Et pour finir, l’actualité du parti de la France et les prochains rendez-vous du mouvement.

Le Figaro a publié dans son édition du 14 novembre un article selon lequel la crise de confiance entre les citoyens et leurs dirigeants s’accentuait. Ce phénomène toucherait selon son auteur toutes les puissances occidentales. En France, la cote de popularité de François Hollande est au plus bas.

Pour avoir une idée de la crise du leadership politique, le quotidien conservateur rappelle que le président français a recueilli dernièrement 15 % d’opinions favorables, un résultat bien en-deçà de celui de son prédécesseur qui s’était pourtant distingué parmi les dirigeants français les plus impopulaires. Son parti, l’Union pour un mouvement populaire, ne l’était que par le nom.

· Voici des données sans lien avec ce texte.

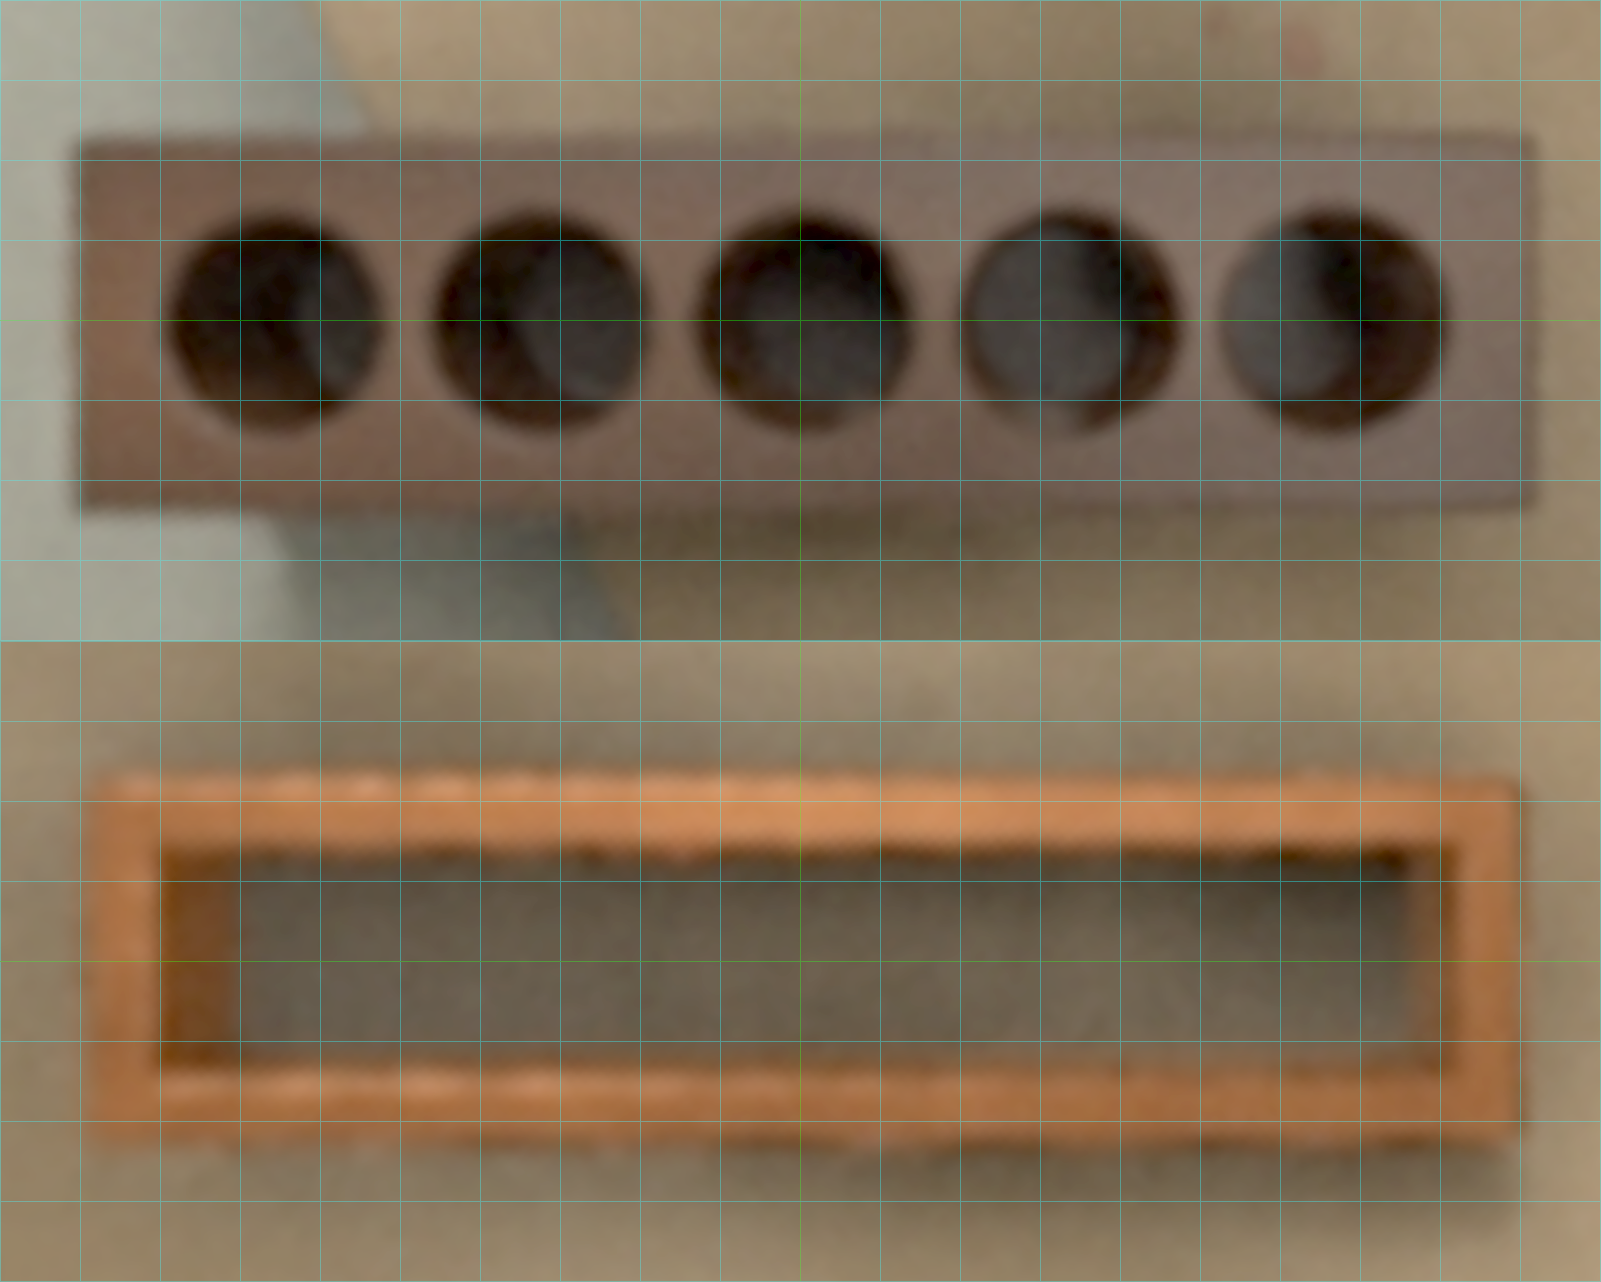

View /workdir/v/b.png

Dix-huit mois après son élection, François Hollande est désavoué par une majorité écrasante de citoyens français. Mais ce qui est frappant, ce n’est pas tant son très faible niveau de popularité que la rapidité avec laquelle la chute est survenue. La crise et ses effets ont bien entendu leur part de responsabilité : un taux de chômage élevé, une hausse de la TVA qui touchera principalement les salariés, la prolifération des manifestations dans plusieurs secteurs industriels, etc. Même le secteur agricole est touché. Indépendamment des critiques envers le gouvernement socialiste, ses adversaires dans les rangs de la droite estiment que la figure-même du chef d’État est contestée, vilipendée. Sa capacité à prendre des décisions stratégiques et son autorité sont clairement mises en cause : deux qualités que devrait posséder tout dirigeant.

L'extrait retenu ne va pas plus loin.